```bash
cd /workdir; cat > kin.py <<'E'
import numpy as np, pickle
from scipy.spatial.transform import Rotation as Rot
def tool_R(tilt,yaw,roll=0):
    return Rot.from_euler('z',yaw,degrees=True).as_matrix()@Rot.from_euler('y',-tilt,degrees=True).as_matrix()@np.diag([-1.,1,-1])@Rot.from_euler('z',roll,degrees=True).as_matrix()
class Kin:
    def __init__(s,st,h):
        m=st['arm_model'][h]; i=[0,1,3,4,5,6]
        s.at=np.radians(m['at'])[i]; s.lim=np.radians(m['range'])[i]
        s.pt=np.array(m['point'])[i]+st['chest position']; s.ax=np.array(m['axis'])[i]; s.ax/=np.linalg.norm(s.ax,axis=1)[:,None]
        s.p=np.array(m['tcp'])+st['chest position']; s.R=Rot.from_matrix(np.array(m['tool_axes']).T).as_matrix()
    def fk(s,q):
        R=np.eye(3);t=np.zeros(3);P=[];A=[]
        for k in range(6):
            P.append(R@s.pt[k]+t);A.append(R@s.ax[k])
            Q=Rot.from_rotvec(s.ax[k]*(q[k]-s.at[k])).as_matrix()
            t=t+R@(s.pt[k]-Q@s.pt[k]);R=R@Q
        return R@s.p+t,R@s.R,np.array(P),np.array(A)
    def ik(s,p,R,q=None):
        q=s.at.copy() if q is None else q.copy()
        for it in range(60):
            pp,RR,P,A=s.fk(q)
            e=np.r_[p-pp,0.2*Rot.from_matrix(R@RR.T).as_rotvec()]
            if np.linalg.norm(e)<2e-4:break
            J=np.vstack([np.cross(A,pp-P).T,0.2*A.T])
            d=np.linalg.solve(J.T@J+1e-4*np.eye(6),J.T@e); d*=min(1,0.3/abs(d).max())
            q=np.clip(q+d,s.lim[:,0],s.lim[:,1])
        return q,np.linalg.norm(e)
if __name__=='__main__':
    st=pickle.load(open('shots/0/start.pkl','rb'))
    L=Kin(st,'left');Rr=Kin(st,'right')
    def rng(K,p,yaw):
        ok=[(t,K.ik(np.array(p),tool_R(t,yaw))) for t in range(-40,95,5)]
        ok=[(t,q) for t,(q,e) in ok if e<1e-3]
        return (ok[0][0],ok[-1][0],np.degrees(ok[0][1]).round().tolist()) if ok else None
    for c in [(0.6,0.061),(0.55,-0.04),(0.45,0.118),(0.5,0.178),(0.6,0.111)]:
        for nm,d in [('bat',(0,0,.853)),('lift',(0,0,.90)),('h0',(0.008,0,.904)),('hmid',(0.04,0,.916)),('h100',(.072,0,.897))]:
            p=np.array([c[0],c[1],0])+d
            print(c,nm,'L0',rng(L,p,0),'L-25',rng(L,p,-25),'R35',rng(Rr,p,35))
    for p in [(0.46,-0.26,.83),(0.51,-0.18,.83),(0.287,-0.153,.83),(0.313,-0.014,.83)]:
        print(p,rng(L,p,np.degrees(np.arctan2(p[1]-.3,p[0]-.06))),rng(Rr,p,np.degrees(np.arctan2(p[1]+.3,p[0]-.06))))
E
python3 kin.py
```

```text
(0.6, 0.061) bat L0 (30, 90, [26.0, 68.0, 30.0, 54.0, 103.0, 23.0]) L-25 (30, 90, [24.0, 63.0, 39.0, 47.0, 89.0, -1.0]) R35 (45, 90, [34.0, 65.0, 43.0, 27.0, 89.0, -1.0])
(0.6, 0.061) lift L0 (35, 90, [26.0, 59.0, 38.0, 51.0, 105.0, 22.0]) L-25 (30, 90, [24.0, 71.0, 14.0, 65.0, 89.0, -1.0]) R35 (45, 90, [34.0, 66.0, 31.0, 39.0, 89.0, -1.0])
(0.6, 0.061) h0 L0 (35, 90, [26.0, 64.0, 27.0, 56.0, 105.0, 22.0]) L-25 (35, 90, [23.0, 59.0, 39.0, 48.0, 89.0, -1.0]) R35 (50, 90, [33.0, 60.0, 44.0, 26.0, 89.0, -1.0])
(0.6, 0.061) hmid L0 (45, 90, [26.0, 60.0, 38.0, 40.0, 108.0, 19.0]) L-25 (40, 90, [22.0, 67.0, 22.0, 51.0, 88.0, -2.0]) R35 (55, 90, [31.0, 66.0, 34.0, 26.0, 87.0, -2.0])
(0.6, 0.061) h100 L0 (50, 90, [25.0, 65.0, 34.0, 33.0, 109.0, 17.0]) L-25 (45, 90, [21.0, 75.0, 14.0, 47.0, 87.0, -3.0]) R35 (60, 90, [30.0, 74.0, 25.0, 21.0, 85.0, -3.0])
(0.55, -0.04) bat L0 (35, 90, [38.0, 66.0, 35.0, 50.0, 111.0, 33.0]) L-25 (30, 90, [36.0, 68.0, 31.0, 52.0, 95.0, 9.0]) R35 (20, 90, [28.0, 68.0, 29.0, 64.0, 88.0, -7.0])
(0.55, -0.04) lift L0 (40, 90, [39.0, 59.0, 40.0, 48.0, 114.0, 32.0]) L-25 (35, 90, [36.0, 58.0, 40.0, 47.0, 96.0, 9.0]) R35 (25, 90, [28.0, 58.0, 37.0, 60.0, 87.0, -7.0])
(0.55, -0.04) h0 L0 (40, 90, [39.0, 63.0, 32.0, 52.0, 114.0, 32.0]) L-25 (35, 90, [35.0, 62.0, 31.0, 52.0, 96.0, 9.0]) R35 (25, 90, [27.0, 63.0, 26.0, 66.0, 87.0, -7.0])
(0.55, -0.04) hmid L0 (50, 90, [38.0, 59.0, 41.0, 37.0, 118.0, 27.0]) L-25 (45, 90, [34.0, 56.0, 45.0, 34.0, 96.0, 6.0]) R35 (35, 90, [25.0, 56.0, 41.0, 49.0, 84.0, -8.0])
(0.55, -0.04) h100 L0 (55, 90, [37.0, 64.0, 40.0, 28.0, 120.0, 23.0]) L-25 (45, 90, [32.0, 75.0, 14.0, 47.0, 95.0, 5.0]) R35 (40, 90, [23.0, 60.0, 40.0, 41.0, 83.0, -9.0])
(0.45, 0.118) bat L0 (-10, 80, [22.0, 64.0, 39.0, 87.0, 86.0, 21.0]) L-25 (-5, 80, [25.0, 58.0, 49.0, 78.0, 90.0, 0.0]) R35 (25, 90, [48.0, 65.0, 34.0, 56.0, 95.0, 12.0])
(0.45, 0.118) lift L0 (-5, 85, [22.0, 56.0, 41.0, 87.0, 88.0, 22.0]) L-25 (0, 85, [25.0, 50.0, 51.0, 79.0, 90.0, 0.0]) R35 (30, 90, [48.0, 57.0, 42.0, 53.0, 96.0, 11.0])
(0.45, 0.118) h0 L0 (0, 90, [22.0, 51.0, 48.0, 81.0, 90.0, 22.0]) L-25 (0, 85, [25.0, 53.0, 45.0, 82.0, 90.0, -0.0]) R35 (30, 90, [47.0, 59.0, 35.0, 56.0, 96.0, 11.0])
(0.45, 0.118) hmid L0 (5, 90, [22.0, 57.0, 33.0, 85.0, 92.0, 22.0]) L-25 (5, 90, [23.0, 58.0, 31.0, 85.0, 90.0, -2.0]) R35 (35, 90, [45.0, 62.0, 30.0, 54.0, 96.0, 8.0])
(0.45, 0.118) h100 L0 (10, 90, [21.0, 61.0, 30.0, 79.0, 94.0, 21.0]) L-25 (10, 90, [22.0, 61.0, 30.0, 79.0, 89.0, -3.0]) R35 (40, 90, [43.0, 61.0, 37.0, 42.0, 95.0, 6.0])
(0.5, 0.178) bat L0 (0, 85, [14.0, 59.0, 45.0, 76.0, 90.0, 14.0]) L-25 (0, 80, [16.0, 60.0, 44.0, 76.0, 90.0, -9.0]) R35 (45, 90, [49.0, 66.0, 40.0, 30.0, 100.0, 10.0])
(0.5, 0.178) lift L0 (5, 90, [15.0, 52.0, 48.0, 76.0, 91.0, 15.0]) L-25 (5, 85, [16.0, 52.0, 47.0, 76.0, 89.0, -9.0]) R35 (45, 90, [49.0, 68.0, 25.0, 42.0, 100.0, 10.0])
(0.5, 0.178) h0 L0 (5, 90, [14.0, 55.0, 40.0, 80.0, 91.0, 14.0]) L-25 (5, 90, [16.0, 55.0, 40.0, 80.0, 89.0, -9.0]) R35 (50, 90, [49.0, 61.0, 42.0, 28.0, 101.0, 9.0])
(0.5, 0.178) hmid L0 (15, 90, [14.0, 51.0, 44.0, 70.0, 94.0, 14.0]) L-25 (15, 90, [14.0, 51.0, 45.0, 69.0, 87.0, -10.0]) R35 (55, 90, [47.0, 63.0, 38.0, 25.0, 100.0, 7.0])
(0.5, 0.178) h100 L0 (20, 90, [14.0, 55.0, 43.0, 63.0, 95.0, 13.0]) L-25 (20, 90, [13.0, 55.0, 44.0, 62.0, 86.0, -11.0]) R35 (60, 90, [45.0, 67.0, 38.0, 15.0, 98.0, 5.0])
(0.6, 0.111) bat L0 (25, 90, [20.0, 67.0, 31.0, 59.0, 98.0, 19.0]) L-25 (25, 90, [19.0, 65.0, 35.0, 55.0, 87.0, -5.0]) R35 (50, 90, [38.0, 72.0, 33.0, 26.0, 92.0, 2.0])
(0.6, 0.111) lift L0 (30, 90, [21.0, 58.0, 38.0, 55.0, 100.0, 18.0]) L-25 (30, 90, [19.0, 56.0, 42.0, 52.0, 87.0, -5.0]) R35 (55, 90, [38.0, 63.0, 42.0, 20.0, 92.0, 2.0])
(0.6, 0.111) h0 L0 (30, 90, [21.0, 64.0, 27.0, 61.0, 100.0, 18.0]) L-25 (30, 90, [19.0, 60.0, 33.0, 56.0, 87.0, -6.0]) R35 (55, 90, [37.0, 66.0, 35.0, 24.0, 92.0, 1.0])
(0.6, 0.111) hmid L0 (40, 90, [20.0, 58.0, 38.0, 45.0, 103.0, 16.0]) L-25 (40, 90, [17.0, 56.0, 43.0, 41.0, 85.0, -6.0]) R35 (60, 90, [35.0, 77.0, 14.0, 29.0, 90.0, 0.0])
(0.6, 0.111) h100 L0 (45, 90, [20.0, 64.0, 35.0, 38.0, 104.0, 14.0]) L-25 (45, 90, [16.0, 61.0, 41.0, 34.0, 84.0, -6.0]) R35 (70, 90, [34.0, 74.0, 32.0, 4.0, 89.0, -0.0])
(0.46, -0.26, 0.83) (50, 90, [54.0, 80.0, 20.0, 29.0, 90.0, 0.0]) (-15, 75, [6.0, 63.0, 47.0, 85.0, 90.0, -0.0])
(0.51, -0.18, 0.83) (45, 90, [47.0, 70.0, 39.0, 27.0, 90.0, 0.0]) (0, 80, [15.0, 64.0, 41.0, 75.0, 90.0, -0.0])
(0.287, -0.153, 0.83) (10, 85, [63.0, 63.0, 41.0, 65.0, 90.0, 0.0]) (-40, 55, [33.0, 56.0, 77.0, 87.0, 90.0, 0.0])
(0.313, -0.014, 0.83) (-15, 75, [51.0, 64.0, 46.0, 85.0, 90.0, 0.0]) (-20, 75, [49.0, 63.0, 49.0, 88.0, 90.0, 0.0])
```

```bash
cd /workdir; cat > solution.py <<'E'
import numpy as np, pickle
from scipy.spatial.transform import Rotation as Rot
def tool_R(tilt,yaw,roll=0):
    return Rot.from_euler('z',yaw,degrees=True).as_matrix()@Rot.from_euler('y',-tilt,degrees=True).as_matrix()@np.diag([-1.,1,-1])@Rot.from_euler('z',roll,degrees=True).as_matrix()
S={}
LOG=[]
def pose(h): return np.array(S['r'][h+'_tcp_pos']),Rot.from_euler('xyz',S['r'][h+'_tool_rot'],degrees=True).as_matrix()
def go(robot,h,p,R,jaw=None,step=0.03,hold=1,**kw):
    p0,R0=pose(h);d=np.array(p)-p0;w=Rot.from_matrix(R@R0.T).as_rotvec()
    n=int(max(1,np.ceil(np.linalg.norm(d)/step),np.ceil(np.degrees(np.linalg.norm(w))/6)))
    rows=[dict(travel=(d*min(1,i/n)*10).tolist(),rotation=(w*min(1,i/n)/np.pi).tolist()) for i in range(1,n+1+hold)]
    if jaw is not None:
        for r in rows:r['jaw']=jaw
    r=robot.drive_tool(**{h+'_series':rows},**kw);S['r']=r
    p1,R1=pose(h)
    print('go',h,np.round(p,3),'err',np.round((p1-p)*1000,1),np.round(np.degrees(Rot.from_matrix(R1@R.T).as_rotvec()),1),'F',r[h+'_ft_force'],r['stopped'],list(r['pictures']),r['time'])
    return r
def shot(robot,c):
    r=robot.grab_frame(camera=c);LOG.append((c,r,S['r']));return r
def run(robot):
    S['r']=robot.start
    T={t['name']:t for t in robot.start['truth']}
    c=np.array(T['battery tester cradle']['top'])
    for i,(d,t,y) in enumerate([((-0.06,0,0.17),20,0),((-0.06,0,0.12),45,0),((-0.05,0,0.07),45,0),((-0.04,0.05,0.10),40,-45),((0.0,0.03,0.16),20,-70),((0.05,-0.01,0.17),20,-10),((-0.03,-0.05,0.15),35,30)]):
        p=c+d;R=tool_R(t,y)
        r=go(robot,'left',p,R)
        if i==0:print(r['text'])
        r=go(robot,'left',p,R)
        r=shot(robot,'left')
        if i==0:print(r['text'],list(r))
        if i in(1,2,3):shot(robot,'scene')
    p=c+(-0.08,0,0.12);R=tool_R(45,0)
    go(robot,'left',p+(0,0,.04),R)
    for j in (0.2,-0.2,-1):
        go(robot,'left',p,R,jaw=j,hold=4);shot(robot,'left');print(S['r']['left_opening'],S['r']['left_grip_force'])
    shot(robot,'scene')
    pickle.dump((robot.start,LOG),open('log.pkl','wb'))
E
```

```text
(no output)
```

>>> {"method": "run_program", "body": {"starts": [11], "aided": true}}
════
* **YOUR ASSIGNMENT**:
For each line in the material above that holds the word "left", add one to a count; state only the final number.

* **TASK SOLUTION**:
6